The UK's Child Exploitation Online Protection Centre (Ceop) says a central database of all images of abuse which appear on the web is necessary.
However, it said it could be another 18 months before it is introduced.
A senior Interpol detective told Newsnight that the UK is falling behind nations which have such databases.
Mick Moran, head of child protection at the international police agency told Newsnight that simply prosecuting those who download images of child sex abuse is not enough.
He said that the images need to be sent to a central point where they can be analysed to look for clues to identify the children, but that is not happening in the UK.
Mr Moran said some police officers are "forgetting the fact that each of these images, each of these movies, contains a victim".

Claire Perry MP
"If I told you there was a girl being raped down the corridor you would kick walls down to get in there and assist her, so what's different about this?" he asked.
In the UK different police forces currently have various systems and different databases. Some have their own victim identification units.
Although millions of images of child sex abuse have been collected only 47 cases were passed on to Ceop by the UK's 52 police forces in 2010 - less than one per force.
In the cases which were passed to them Ceop helped rescue 22 victims.
Poor performance
Conservative MP Claire Perry who is on the Justice Select Committee said that the delay in introducing a national database was unacceptable:
"I don't think it is acceptable to wait another day to sort this problem out.
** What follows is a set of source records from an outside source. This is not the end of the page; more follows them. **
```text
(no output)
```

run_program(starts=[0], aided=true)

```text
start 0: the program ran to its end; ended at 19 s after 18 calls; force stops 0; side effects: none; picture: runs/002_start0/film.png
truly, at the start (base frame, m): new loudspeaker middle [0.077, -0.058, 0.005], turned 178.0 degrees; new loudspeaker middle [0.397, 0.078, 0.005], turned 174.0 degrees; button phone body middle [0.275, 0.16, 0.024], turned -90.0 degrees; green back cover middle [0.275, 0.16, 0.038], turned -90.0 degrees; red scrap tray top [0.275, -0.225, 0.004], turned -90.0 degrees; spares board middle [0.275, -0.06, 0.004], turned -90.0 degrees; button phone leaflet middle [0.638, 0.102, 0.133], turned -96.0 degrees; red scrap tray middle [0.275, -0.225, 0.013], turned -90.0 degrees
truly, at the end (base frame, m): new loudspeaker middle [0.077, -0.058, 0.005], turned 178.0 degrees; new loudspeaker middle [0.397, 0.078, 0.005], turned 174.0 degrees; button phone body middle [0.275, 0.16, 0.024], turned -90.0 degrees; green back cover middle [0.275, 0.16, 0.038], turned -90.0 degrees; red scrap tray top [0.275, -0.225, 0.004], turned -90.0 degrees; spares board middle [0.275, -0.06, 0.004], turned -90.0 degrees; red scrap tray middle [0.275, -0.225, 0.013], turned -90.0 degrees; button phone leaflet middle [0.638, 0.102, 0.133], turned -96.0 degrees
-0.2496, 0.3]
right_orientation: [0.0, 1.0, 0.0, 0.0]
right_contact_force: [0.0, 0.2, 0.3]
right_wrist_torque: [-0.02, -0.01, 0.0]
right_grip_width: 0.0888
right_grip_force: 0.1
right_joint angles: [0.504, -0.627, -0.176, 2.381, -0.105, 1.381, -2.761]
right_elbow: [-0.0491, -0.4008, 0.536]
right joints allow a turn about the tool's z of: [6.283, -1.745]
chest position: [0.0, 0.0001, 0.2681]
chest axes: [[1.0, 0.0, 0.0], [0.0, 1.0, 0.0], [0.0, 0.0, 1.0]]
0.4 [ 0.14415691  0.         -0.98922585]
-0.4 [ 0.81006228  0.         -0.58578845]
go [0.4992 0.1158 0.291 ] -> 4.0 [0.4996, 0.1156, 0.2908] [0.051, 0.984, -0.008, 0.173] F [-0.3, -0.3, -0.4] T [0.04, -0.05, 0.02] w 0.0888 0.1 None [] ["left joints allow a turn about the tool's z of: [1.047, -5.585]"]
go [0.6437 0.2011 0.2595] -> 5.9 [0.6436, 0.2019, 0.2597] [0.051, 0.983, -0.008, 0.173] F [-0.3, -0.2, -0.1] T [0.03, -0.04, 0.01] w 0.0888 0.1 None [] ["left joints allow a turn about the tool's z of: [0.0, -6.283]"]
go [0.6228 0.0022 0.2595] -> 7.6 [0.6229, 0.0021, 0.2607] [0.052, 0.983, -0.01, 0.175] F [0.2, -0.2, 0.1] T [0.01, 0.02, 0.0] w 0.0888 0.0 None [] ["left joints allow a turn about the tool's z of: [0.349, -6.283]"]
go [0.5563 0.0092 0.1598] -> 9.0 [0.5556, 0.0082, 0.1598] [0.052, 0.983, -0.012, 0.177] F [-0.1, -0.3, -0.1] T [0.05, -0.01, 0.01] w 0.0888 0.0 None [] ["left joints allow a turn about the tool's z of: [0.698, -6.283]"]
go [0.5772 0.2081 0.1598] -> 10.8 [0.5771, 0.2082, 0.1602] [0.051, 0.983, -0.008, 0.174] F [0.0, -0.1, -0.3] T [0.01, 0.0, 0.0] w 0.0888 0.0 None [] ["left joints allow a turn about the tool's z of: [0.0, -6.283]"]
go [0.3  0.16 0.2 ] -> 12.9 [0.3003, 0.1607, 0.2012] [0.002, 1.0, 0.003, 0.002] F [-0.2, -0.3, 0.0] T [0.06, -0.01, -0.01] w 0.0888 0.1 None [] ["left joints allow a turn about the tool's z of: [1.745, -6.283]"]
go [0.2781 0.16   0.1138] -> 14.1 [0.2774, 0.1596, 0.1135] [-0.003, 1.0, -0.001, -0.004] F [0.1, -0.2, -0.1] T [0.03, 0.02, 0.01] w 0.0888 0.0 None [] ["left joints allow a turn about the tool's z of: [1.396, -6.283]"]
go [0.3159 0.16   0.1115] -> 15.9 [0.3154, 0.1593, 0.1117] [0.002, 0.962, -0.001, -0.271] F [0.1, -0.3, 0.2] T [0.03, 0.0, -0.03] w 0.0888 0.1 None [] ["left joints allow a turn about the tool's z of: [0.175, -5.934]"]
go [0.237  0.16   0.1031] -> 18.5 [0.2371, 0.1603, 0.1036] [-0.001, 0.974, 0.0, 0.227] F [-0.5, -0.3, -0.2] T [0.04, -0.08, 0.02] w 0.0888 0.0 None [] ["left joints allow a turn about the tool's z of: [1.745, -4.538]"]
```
Every day in this country we have children suffering the most appalling abuse and we have to stop that," Ms Perry said, adding that she would press ministers to bring in a national database without delay.
Figures obtained by Newsnight suggest that Britain is not in the top 10 countries for tracking down victims with the help of the Interpol database.
Norway with its population of only four million uses the agency's database to track down more victims than the whole of the UK.
Corrected for the size of population, Norway finds 33 victims per million inhabitants, Sweden 15, Canada six, and the Netherlands five.
Denmark, Australia and Belgium all find more than three, and the US, Switzerland and Germany all more than two.
The UK's figure is about 1.5 per million inhabitants.
Newsnight visited the headquarters of Interpol in Lyon with Mark Willams Thomas, a criminologist and former child protection detective.
In the agency's Victim Identification Suite, Interpol officers demonstrated how central databases and international co-operation can aid rapid identification.
Babies rescued
During our visit a new file of serious abuse on a five-year-old girl was uploaded from a European country. Because the officers could check the file against the database they knew that was a new assault.
MP Claire Perry on urgent need for a national child abuse database
"This is abuse, that's happening right now, right this minute" Mr Moran said "and we can do something about it".
Before the BBC team left the building, the unit had identified the country of origin, which was in North America, the city where the abuse had taken place and even clues as to the abuser's employer. The unit passed all the details on to local law enforcement.
They also showed how analysis of an image of a metro ticket in a picture had led to a police raid on a crèche in Spain where 10 babies were being abused and images of that abuse put on the internet. Two men were jailed and the young children were rescued.
There are still many images which they are not able to identify but Mick Moran told Newsnight that Interpol is now hoping to go a stage further and use citizen sleuths to help track down the paedophiles:
"We have a project" he said, to take details from the background of the pictures and "post the articles from the images up on our public website to ask the public to give us help".